X lies on Polar of T. Let $ABC$ be a triangle and $D,E,F$ are the foot of altitudes from $A,B,C$ on $BC,AC,AB$ respectively and $H$ be the orthocenter of $\triangle ABC$, $M$ be the midpoint of $BC$, let $MH\cap EF=X$ and $EF\cap BC=T$. Prove that $X\in$ Polar of $T$ WRT $\odot(ABC)$
What I did: project from H from line EF to BC
 A: Configurations involving a triangle $\Delta{ABC}$, its circumcircle $(ABC)$, orthic triangle $\Delta{DEF}$, and line $MH$ are rich with concurrences, collinearities and cyclics.  There's quite a bit going on, and I'd recommend looking at

*

*blog post The Ex-points and the Queue-points - Part One

*Pamfilos' pages Orthocenter and Orthocenter 2.

Much of what I'll say is demonstrated in the above references.
Here is the diagram:

The circles $(BCEF)$ and $(AFHE)$ are shown, and $Q$ is the second intersection of $(AFHE)$ and $(ABC)$.  $O$ is the center of $(ABC)$ and $AA'$ is a diameter.  The references show that $Q,H,M,A'$ are collinear.  $QA$ runs through $T$ because $T$ is the radical center of the three circles.
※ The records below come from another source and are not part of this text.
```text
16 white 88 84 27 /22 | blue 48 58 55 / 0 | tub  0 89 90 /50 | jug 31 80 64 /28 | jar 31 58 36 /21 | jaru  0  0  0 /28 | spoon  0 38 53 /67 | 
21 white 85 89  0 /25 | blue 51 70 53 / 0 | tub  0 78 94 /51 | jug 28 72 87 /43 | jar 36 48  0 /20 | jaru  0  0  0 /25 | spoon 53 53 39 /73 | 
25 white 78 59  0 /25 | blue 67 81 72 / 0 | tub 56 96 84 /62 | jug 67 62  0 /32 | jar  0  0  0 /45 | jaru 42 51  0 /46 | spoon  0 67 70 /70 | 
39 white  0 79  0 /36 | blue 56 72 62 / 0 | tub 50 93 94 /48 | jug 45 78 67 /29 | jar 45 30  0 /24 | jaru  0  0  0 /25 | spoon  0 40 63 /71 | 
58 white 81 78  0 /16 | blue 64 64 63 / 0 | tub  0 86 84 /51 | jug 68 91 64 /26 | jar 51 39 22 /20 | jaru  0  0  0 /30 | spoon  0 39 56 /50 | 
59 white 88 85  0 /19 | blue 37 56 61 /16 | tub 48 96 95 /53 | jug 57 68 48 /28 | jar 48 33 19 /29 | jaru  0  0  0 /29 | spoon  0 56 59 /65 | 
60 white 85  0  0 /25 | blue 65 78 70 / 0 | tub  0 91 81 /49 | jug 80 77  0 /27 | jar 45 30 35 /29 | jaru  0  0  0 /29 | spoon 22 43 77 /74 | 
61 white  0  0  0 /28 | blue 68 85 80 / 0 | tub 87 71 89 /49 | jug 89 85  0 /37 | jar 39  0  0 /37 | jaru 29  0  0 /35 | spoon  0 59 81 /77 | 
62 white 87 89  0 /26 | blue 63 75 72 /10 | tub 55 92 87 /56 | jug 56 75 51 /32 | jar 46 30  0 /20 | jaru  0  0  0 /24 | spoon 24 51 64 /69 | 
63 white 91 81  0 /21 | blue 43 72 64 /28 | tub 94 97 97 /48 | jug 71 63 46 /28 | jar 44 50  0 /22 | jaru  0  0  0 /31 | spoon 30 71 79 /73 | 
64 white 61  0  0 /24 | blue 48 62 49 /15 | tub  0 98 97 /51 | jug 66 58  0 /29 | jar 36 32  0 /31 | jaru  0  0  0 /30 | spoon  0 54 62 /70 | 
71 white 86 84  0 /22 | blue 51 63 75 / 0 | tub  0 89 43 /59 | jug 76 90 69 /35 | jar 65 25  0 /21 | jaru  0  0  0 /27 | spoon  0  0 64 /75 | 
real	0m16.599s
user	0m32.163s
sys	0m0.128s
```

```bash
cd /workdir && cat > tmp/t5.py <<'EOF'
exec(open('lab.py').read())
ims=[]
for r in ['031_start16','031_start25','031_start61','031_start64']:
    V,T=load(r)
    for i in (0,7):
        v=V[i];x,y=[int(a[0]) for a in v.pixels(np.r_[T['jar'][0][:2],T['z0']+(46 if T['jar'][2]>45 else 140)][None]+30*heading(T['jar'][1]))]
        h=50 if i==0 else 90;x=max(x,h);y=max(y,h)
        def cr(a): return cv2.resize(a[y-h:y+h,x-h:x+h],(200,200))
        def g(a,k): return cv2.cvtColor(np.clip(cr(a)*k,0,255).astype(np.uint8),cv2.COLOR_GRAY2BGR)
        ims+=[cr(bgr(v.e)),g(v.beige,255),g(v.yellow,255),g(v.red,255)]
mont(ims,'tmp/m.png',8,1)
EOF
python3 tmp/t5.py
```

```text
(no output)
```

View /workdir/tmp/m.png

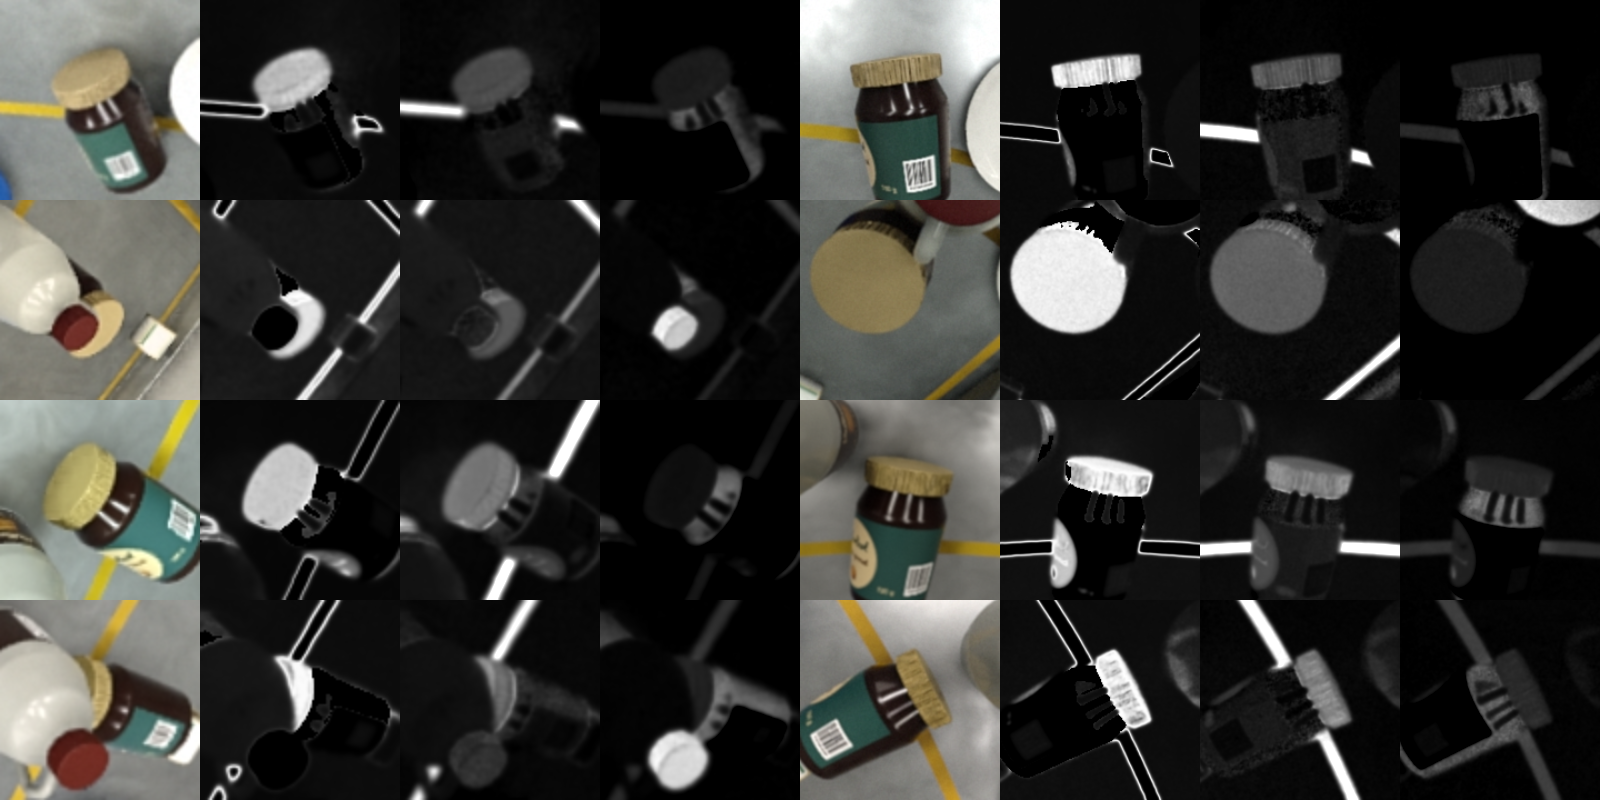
Finally, $P=AX\cap A'T$.
Note that in triangle $\Delta ABC$ the points $A$ and $H$ are on each other's polars wrt $(BCEF)$ because $\Delta THA$ is the diagonal triangle of quadrangle $BCEF$. (The altitudes $AD,BE,CF$ are some of the lines we would use in the straightedge construction of $H$ and $A$'s polars).  Cutting to the chase, we claim that $X=EF\cap MH$ is the orthocenter of the triangle $\Delta AA'T$.  If this is the case, and $XQ$ and $XP$ are altitudes, $T$ and $X$ are on each other's polars wrt to the circle $(A'AQP)$.
Line $XM\perp QA$ because $\angle{HQA}=\angle{HFA}=\pi/2$.  Line $XE\perp AA'$ because, respectively, the diameters through $A,B,C$ are perpendicular to the tangents through $A,B,C$, which are parallel to the sides $EF,FD,DE$ (see this answer).  Thus $X$ is the orthocenter of triangle $\Delta{TAA'}$ and $XP\perp A'T$.  Since $\angle{APA'}=\pi/2$, $P$ lies on the circle $(ABC)$.
Since $T$ and $X$ are on each other's polars wrt to the circle $(A'AQP)$, and circles $(A'AQP)$ and $(ABC)$ are the same, we are done.